According to the document presented by Jean-Baptiste Lemoyne, Secretary of State in charge of Tourism, international revenues thus amounted to “16.7 billion euros against 33.1 billion euros” over the same period of seven months in 2019.

"Between 50 and 60 billion euros" of tourist losses in France

These figures echo those published the day before by the World Tourism Organization (UNWTO) which reported a loss of 460 billion dollars for the sector in the first half of the year.

Regarding the spending of French people abroad from January to the end of July 2020, they reached "14.4 billion euros against 26.1 billion" last year, a decline of 44.7%, indicates the balance sheet.

But in France, the expected fall in tourist spending in 2020, French and foreigners included, is more limited, between -30% and -35%, with “potential losses in overall tourism revenue” estimated over the year by Atout France to an amount “between 50 and 60 billion euros”.

Because the assessment of the 2020 summer tourist season shows that attendance in France was overall better than expected last spring, according to the document presented to the Council of Ministers.

Events and tour operators particularly affected

While the French have "massively stayed in France (94% of those who left remained in France)", France however resisted better than its neighbors, especially Spain and Italy, which recorded in July , the first month of real recovery in international mobility, "with -75% in international traffic (…) for Spain, and -66% in foreign demand in Italy".

In July in France, the decline was 41% in terms of international tourism receipts.

The level of tourist activity in July in France "increased late but noticeably from July 20 to achieve correct occupancy rates during the first two weeks of August in collective commercial accommodation", further notes the report .

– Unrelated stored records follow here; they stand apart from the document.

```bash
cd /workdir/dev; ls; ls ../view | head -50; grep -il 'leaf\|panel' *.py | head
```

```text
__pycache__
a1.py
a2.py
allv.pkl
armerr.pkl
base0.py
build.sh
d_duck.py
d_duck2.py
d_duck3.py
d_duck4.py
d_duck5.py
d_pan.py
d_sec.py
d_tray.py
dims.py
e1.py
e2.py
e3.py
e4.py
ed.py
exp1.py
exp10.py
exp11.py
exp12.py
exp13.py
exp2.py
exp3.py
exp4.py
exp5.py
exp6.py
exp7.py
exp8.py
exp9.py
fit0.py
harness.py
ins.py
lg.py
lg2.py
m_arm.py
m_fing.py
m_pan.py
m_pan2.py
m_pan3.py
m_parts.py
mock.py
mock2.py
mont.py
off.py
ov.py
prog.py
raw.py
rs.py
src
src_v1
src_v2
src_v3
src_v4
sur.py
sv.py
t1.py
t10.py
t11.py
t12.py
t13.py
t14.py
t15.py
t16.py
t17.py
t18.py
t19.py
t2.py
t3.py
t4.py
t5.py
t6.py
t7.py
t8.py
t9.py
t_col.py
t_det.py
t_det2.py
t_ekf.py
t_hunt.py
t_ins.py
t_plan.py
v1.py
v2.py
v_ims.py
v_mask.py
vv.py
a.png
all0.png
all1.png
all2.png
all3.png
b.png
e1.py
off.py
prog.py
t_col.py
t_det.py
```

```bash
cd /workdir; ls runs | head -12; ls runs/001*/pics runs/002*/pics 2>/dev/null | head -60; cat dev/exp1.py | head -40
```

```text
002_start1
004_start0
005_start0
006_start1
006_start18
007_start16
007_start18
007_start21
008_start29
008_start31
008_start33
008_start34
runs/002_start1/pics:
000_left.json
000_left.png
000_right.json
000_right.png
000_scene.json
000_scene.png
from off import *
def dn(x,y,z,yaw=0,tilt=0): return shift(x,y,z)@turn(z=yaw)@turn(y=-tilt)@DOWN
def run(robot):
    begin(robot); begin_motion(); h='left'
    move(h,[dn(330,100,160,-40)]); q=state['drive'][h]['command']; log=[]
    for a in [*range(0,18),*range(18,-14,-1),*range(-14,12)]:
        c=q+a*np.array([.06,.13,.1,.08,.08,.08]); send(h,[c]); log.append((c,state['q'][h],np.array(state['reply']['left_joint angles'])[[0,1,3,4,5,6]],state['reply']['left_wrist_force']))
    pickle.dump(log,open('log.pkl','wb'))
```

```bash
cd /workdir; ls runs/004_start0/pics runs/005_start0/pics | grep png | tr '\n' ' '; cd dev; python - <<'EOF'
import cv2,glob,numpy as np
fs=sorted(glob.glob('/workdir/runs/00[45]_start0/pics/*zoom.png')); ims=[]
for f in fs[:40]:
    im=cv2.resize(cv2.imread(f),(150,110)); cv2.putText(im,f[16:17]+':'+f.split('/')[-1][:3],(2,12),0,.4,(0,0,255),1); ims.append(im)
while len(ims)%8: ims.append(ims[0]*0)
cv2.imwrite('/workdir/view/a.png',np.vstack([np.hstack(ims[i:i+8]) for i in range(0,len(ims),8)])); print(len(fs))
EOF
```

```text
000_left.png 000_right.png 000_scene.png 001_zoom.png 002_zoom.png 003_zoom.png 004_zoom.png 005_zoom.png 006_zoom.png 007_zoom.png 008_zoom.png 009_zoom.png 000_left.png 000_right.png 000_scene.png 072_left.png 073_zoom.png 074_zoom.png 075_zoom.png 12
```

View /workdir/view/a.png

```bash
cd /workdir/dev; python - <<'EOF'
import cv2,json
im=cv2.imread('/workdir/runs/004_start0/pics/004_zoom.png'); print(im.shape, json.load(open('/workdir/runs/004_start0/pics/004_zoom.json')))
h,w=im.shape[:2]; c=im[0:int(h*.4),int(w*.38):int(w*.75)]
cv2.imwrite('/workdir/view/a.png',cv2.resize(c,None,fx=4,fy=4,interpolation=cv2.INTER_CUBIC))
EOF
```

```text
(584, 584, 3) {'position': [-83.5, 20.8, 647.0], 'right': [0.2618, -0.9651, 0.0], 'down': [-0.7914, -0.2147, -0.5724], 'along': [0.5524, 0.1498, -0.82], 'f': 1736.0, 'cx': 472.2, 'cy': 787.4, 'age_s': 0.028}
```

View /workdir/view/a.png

The coastline and the countryside were the most popular, while Corsica, the overseas territories and the big cities were more neglected.

“In addition to the hotel industry in Paris and in the large metropolises, two sectors are proving to be particularly weakened”, namely events as well as travel and holiday operators (OVS), underlines the assessment by quantifying the decline in activity respectively at -70% and -90%.